The meandering child kicked a small yellow football (long since banned) against the radiator. It made a jarring, reverberating thwack and a wedding photo in a silver frame, sitting on a small shelf above, wobbled then fell with a heavy plonk face down on the carpet. It was a wonder it hadn’t smashed. Nobody moved to pick it up. The kids carried on screeching and larking about. Rob lay on the sofa watching Deadly Sixty and let a second Mars Bar wrapper fall from his outstretched arm onto the carpet.

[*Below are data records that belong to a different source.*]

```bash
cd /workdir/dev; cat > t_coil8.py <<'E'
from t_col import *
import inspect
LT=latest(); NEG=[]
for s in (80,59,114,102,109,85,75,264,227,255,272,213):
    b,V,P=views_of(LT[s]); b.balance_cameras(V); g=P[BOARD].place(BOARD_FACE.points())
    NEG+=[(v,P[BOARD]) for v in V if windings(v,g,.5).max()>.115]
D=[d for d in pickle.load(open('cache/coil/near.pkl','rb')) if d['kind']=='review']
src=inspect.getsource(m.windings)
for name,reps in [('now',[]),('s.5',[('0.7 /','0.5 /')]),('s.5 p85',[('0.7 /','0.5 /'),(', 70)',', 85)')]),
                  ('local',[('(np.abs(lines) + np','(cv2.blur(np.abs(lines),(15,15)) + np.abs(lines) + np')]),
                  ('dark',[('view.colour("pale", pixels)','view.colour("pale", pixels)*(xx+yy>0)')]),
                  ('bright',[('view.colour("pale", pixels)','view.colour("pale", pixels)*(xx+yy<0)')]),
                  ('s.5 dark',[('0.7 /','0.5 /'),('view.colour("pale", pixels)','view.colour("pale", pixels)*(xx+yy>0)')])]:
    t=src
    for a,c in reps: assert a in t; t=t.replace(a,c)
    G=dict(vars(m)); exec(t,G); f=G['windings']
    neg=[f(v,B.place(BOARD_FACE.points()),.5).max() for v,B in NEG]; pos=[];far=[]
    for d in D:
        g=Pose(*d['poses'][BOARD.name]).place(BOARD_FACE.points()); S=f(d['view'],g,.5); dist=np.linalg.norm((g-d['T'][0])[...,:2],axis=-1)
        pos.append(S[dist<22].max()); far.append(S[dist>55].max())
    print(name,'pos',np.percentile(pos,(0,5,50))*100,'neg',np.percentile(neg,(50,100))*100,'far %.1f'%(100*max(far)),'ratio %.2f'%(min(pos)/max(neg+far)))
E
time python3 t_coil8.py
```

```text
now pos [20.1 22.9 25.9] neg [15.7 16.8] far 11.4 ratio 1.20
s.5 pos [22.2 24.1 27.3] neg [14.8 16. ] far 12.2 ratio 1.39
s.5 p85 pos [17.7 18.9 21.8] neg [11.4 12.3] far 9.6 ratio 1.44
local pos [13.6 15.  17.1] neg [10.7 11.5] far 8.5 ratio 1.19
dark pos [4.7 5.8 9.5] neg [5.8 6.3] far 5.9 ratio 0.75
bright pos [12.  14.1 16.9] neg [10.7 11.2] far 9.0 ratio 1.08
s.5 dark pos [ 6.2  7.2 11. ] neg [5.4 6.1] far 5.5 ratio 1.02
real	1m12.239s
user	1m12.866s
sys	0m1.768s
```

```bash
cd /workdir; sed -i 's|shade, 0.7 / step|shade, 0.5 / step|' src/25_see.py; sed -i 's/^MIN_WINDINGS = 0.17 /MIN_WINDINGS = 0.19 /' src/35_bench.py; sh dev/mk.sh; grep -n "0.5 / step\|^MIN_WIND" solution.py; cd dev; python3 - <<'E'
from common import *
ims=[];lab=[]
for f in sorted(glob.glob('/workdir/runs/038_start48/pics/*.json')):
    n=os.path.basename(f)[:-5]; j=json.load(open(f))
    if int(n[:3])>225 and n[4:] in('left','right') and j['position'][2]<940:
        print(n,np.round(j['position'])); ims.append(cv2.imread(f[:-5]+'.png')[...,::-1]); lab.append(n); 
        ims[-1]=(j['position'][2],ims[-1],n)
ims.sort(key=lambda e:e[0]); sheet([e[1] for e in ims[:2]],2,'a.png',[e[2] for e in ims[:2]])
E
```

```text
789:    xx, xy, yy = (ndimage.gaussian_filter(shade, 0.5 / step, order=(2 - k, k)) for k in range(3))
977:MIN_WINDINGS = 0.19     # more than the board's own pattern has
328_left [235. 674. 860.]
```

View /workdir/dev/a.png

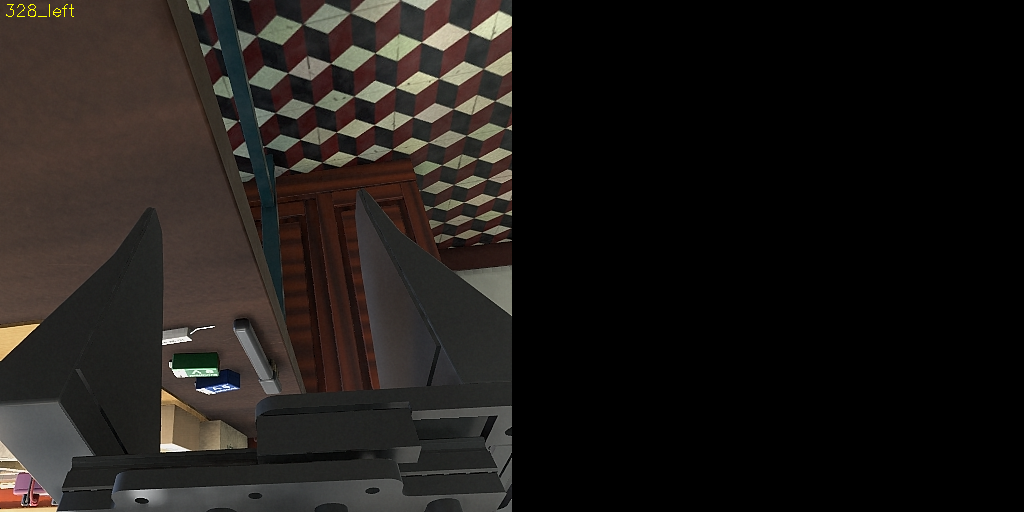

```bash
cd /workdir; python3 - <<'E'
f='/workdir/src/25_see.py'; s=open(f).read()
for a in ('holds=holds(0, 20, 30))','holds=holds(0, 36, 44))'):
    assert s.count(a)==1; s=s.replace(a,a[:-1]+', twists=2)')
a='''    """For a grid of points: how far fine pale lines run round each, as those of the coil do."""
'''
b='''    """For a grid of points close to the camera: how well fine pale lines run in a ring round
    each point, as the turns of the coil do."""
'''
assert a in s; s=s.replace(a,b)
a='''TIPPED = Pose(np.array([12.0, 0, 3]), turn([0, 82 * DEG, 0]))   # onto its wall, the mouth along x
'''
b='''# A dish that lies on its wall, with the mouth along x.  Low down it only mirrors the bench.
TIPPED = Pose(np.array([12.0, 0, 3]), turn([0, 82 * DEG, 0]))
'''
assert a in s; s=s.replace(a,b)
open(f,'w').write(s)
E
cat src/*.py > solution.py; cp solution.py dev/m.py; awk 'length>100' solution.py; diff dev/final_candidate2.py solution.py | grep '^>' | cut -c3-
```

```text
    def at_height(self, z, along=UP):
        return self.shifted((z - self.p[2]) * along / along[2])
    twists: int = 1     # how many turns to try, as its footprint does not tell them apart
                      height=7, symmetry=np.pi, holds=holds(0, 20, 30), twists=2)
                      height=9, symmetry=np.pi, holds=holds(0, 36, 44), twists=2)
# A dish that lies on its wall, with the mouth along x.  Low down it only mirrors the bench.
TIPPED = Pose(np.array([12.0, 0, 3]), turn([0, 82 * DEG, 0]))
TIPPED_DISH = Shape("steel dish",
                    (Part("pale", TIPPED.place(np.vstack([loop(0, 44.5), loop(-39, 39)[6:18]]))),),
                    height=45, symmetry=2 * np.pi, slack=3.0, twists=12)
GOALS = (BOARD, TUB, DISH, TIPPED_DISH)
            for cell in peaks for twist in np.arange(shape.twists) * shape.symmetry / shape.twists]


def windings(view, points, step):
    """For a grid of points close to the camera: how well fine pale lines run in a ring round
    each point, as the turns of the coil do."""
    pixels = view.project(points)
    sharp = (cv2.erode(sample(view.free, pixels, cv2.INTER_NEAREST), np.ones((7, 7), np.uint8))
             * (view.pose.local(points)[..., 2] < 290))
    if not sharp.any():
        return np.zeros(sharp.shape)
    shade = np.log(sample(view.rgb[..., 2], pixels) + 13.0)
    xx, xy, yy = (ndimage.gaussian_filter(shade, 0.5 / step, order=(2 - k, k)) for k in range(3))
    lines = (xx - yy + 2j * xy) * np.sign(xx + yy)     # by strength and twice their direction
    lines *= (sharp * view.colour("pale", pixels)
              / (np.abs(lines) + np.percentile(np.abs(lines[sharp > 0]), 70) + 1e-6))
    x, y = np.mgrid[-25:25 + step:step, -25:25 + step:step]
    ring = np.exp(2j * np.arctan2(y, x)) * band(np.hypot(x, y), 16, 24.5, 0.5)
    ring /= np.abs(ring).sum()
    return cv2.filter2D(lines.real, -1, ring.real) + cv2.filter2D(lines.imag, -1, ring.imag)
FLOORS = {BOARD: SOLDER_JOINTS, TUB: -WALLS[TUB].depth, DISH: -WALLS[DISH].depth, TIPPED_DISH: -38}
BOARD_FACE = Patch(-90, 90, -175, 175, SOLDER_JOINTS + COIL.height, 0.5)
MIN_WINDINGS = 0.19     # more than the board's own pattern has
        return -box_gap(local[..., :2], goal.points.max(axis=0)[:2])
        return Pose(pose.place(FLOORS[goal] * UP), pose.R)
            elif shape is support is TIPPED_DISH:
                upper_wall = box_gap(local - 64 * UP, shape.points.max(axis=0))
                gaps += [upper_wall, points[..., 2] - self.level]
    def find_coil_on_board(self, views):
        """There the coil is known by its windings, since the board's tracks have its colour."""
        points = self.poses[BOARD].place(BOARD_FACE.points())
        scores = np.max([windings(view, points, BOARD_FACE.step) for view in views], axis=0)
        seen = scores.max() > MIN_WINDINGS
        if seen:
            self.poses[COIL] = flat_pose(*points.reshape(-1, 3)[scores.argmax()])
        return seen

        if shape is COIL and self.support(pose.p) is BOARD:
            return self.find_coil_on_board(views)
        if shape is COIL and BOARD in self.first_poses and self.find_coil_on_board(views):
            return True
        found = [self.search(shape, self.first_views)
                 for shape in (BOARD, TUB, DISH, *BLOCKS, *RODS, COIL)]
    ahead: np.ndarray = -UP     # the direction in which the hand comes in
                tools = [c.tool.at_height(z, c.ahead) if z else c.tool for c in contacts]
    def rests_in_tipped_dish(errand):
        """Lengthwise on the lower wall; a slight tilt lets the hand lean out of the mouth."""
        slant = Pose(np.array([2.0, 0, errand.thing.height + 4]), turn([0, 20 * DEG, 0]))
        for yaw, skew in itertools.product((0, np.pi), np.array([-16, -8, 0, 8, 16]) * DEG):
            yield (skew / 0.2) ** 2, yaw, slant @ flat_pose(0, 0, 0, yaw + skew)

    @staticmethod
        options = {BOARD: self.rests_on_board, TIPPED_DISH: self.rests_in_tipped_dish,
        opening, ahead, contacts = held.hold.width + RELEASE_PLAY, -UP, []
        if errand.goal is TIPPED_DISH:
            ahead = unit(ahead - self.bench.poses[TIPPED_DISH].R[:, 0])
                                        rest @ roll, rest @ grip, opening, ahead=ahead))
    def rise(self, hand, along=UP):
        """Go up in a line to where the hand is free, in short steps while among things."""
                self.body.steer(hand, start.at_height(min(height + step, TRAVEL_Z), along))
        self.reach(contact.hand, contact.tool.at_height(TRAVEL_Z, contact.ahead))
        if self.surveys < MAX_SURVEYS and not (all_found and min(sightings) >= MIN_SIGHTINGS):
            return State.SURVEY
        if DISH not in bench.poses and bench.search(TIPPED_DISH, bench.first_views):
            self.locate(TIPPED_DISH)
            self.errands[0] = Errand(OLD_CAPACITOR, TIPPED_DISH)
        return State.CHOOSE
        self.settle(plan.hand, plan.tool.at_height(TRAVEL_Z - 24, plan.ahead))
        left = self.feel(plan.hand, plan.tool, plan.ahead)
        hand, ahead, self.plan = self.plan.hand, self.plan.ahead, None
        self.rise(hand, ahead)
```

It was nothing out of the ordinary. It was a scene that was pretty commonplace in that household. But Frankie had suddenly pictured herself standing in exactly the same spot five years from then. Ten years from then. Standing in the doorway, with everyone bigger (including Rob, probably, if he carried on eating all that chocolate) but absolutely nothing changed. Chaos, disorder, disregard. Nothing would ever change, would it?
‘Would anyone notice or care if I just left you all to it?’ she’d said.
There was silence.
‘If I just walked out and didn’t come back?’
Still silence.
Something crunched within Frankie. A switch that had been threatening to be pressed clunked down with a thump. She’d had enough. She turned and slowly walked back upstairs, like a robot.
It had all ground to a halt. Her enthusiasm for family life. Her energy for any of it. Her cooking mojo had been worn down to a nub. It had disappeared on a wave of non-appreciation and apathy. She didn’t want to iron another work shirt. She didn’t want to pick up another cowpat of compressed jeans and pants that Rob simply stepped out of before getting into bed. She didn’t want to look for another missing item whilst a shouting man stomped round the house. She didn’t want to load or unload another dishwasher. Or put anything else in the bin. Or answer any more questions. She loved them all so much – well, Rob, not so much, let’s be honest here – but they were driving her mad.
If she ever got time to do a full day of housework and get the house pristine, there were five brilliantly effective saboteurs who could trash all her good work in seconds. There really was no point. And she had a few stock laments that she trotted out almost daily to completely deaf ears: ‘Why is there cheese all over the floor?’, ‘Why does no one, no one, hang up the bath mat but me!’ and, ‘For the love of God, can’t you, just once, put things away!’